Stiftung Brandenburgische Gedenkstätten Gedenk‑ und Begegnungsstätte Leistikowstraße Potsdam

1945-1991

Central Remand Prison of the Soviet Military Counterintelligence Service

 

In 1945, Europe saw the end of the Second World War, which Germany had begun and had waged especially brutally in Eastern Europe. In the wake of the Red Army, a number of Soviet intelligence services entered Germany, including Soviet military counterintelligence, SMERSH. Its mission was to foil any attempts by foreign agents or internal opponents to infiltrate or weaken the Soviet armed forces. It was responsible for the political surveillance of army personnel and for thwarting efforts directed by Western intelligence services against units of the Soviet Army that were stationed in the Soviet-occupied zone and subsequently in the GDR.
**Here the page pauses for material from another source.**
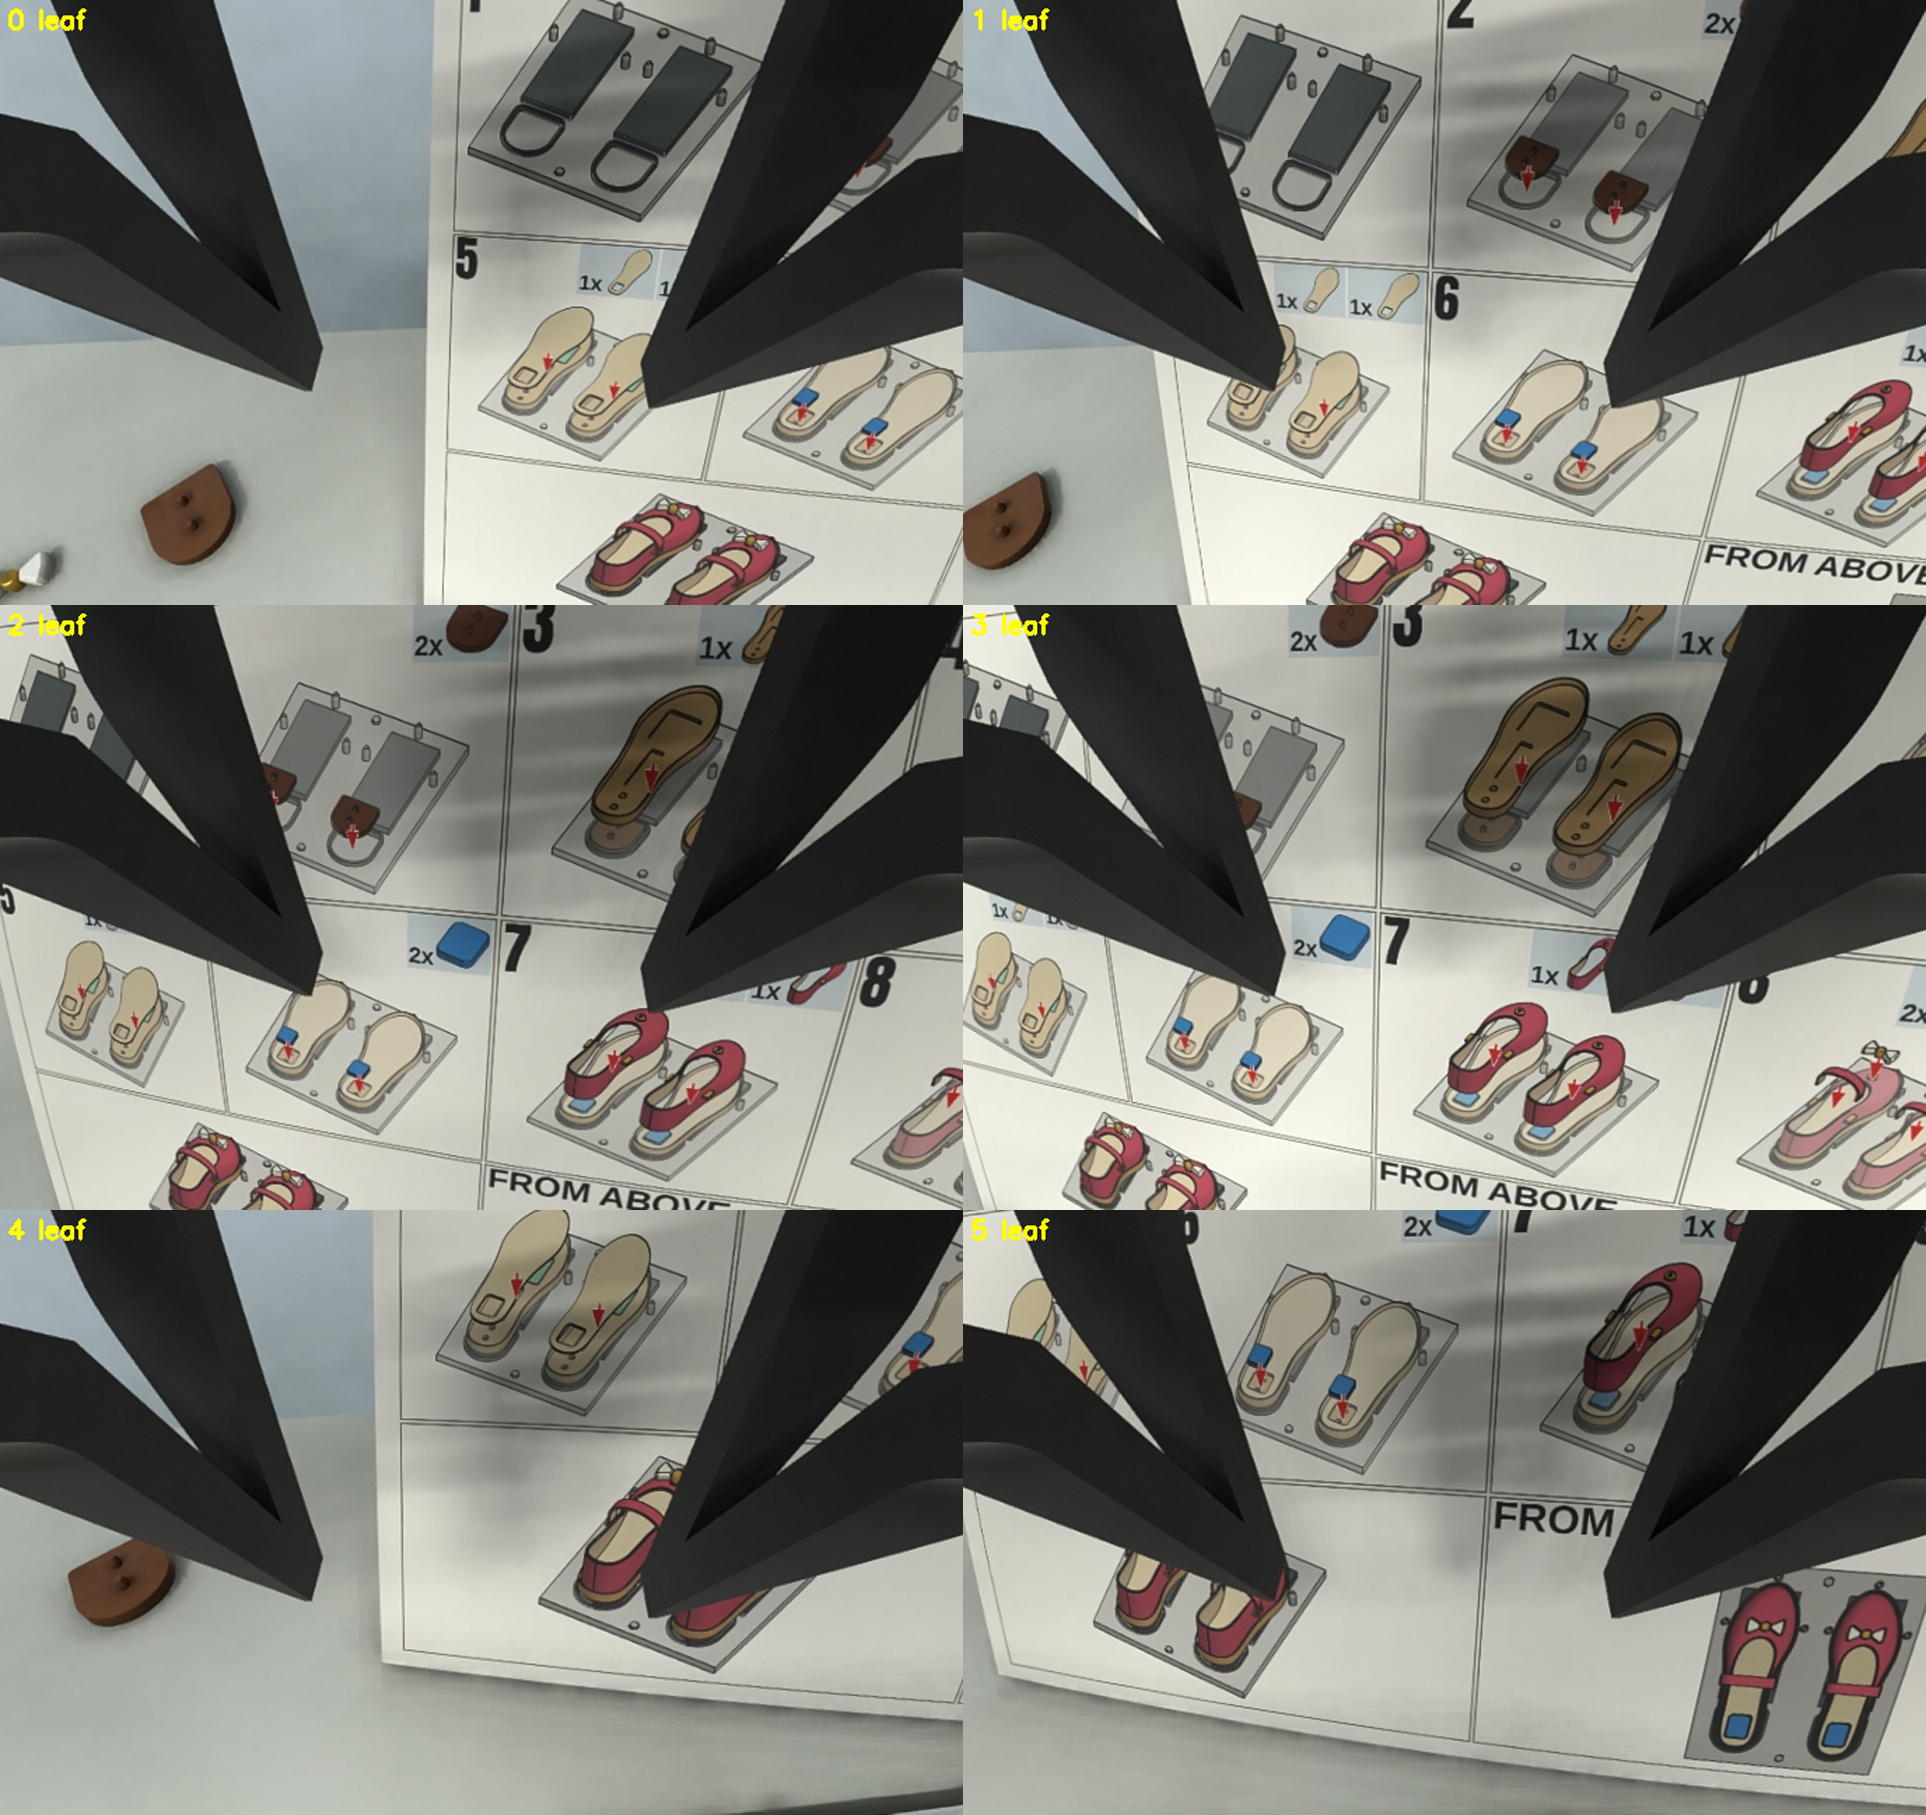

To this end, it kept all army properties, soldiers and officers, their families and the inhabitants of military settlements under observation, as well as German civilian employees and German citizens who came into contact with these people. The western intelligence services mainly planted agents in the latter group. This meant that the counterintelligence service was working directly against its Western opponents.

The Soviet service set up its German headquarters in an upmarket suburb of large villas in the north of Potsdam, between two historic parks: Neuer Garten and Pfingstberg. At the centre of this newly created restricted area, referred to as "Military Town No. 7", was the former home of the Evangelical Church Relief Association. It was converted for use as the central remand and transit prison for Soviet military counterintelligence.

The first internees were brought there as early as the late summer of 1945. The people imprisoned there between then and 1955 were mostly citizens of the Soviet Union, with numerous Germans and a few people of other nationalities. In the initial phase, the grounds for arrest were generally related to denazification and consolidating Soviet control, but this picture changed fundamentally as the East-West conflict took a more permanent form. From 1947 onward, the secret service mostly imprisoned people who really had been spying for Western intelligence services, but they often picked on others who had no involvement at all.

The inmates suffered from hunger, cold, isolation and poor hygiene. The Soviet interrogators used violence, sleep deprivation, solitary confinement and hours of interrogation to wear down suspects and force them into making confessions. Those who then appeared before a Soviet military tribunal (SMT) received harsh sentences in the form of unduly long jail terms or even execution.

After 1955, counterintelligence used the prison for detaining military personnel and civilian employees of the Soviet armed forces as well as any members of their families who had committed a crime. They could be accused of disciplinary offences such as desertion and violating army regulations, or of criminal conduct offences. After being convicted, they served penal sentences in labour camps and prisons in the Soviet Union. The building was used as a secret service prison right up until the Soviet secret service (KGB) was disbanded in 1991.

Since 2012, it has housed a permanent exhibition about the history of the site and the fates of people who were associated with it.